4. Recommendations: Improving Financial Wellness

  1. Regularize Compliance Immediately:
    Submit overdue accounts and ensure all future filings are timely to avoid penalties and maintain good standing with Companies House.

  2. Clarify Business Model and Activity:
    If the company is intended to trade, initiate operations, generate revenue, and record financial transactions to reflect active business health. If dormant, consider filing dormant company accounts to reduce administrative burden.
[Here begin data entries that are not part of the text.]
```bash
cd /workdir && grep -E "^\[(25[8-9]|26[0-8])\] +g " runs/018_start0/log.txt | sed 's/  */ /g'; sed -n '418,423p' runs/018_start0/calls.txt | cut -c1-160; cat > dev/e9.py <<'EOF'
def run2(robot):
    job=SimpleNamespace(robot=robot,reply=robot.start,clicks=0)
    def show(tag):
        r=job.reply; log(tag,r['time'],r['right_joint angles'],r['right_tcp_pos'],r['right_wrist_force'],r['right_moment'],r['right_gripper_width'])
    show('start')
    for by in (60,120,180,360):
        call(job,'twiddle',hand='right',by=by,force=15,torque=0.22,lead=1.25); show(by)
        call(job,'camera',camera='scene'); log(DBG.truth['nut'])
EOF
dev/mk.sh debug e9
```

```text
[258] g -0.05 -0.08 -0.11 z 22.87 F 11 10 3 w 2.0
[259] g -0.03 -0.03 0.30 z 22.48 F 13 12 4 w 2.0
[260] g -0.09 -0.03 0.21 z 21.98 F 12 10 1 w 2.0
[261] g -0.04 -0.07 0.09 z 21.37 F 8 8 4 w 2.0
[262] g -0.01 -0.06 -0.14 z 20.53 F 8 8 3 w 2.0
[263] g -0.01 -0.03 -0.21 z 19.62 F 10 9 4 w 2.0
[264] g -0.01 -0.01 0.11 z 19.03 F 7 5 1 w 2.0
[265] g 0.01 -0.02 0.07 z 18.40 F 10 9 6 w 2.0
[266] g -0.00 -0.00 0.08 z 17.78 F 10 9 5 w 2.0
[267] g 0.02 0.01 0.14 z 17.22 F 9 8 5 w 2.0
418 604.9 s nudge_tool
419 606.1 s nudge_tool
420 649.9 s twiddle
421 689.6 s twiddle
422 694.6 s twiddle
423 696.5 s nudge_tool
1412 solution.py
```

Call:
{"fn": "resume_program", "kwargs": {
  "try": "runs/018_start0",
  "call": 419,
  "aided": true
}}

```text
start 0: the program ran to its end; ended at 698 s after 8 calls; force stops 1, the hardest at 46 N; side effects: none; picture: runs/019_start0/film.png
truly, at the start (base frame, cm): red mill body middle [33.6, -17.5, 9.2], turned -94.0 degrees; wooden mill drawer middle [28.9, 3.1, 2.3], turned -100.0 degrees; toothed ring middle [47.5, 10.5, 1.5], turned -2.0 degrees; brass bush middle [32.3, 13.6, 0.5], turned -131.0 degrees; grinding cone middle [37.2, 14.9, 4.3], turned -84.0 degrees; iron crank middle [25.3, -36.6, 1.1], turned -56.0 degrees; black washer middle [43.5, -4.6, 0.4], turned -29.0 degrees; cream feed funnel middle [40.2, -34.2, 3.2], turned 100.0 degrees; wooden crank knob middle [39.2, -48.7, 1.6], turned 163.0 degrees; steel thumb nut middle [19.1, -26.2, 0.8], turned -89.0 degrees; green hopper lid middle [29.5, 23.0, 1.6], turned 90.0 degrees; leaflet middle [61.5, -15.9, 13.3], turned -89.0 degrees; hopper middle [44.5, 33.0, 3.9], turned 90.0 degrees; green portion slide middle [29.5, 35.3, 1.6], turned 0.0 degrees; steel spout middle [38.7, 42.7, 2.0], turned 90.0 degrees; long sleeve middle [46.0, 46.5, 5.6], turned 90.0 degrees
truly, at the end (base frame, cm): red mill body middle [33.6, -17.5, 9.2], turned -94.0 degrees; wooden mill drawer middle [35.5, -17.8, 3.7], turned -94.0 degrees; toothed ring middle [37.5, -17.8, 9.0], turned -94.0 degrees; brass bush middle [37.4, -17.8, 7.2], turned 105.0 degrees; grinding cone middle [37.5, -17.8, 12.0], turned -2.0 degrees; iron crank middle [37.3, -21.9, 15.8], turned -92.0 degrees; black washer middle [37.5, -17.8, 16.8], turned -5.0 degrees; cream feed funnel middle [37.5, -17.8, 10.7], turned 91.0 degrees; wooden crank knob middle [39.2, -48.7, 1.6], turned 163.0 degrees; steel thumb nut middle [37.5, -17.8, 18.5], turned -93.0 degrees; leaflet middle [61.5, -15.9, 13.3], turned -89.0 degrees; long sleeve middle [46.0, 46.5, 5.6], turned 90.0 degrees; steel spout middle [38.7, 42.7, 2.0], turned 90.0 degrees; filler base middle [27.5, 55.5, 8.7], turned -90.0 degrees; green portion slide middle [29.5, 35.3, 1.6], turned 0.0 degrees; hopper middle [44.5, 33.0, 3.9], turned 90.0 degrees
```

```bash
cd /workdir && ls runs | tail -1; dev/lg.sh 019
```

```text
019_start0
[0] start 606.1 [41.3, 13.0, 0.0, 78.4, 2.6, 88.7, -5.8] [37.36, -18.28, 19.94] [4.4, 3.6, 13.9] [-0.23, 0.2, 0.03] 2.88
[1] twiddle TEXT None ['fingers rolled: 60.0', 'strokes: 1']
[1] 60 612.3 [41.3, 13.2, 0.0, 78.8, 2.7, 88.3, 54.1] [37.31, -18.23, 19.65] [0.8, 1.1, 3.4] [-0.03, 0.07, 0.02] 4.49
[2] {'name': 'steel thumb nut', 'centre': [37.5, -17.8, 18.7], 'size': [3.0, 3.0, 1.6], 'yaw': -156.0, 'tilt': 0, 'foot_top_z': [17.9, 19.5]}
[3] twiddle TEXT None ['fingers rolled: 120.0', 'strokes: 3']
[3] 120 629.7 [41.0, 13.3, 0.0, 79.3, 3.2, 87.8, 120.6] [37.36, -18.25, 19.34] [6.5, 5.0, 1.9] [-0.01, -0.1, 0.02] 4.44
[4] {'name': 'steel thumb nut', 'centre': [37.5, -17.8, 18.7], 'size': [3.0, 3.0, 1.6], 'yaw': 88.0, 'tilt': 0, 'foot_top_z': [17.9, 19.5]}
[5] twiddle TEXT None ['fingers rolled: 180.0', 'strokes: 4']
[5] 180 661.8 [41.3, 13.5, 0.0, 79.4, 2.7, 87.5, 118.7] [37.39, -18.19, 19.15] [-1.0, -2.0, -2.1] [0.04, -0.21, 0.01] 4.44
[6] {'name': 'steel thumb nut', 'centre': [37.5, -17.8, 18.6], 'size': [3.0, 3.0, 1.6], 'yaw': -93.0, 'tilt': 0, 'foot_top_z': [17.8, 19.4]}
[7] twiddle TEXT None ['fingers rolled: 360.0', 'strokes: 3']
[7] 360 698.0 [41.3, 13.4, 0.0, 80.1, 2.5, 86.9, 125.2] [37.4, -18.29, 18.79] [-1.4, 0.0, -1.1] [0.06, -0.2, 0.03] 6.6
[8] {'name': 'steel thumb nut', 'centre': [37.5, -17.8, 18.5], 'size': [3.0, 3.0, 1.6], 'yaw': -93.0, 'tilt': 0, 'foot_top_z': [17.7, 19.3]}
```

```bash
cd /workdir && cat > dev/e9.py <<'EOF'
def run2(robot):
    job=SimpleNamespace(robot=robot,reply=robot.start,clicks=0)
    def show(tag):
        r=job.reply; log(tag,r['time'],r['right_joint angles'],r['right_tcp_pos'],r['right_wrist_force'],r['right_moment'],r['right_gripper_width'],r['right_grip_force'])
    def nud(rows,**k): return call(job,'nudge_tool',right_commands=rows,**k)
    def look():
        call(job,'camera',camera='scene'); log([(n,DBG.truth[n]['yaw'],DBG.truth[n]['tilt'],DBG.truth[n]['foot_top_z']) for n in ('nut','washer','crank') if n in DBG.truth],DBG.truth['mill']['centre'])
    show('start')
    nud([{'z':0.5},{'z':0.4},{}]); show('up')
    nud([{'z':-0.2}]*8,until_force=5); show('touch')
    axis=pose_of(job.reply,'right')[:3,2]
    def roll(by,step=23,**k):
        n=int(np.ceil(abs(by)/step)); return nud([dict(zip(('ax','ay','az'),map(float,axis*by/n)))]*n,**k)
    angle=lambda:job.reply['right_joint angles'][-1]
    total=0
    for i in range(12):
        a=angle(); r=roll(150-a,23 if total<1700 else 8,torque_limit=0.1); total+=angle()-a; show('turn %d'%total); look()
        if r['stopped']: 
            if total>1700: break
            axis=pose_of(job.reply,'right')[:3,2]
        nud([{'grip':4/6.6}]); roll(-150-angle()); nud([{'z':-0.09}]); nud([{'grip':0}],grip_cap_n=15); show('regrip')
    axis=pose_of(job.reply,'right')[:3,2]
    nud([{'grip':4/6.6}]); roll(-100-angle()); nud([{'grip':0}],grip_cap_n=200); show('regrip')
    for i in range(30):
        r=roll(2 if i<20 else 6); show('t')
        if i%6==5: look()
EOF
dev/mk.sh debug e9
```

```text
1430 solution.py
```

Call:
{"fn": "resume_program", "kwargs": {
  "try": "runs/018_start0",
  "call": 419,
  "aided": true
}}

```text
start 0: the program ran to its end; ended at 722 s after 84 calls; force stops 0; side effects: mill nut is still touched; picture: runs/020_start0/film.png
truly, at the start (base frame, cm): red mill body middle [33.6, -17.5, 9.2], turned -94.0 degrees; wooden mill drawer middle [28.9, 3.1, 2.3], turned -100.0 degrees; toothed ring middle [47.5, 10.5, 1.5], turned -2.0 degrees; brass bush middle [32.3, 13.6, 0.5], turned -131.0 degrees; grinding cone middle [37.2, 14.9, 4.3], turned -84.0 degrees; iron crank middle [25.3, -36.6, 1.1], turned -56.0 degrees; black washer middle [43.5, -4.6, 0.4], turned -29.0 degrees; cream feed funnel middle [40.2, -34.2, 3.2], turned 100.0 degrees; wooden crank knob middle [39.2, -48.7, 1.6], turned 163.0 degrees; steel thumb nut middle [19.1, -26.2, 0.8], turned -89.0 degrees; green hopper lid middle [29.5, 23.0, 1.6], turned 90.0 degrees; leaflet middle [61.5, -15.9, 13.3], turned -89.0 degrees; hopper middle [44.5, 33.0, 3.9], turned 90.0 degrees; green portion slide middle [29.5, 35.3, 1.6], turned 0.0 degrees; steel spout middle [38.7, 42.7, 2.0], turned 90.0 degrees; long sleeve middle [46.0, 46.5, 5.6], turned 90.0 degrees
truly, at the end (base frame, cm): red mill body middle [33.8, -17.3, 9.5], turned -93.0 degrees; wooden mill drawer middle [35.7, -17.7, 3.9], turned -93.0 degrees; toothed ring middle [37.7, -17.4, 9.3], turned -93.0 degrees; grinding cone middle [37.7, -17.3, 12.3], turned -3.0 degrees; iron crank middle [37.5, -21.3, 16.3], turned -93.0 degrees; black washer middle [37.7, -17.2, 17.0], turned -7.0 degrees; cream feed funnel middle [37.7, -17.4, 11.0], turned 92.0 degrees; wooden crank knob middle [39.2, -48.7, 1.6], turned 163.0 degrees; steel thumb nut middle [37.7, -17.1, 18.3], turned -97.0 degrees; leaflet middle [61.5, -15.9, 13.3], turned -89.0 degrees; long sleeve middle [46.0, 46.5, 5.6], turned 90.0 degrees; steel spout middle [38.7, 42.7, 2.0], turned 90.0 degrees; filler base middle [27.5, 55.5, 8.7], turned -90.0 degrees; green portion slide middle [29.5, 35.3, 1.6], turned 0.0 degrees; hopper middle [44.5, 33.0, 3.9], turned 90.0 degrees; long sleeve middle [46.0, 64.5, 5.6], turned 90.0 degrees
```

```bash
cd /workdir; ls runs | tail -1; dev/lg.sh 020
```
  3. Financial Record-Keeping:
    Maintain proper accounting records to capture any transactions, however minimal. This will facilitate accurate financial reporting and compliance.

  4. Capital Infusion:
    Consider injecting additional capital or securing funding to support start-up costs or operational needs if business activation is planned.

  5. Strategic Review:
    Evaluate whether continuing as a private limited company is appropriate. If the company is inactive for strategic reasons, formalize this status to avoid regulatory complications.

  6. Director Oversight:
    The director should ensure active oversight of company affairs, compliance, and financial reporting to prevent further deterioration of company health.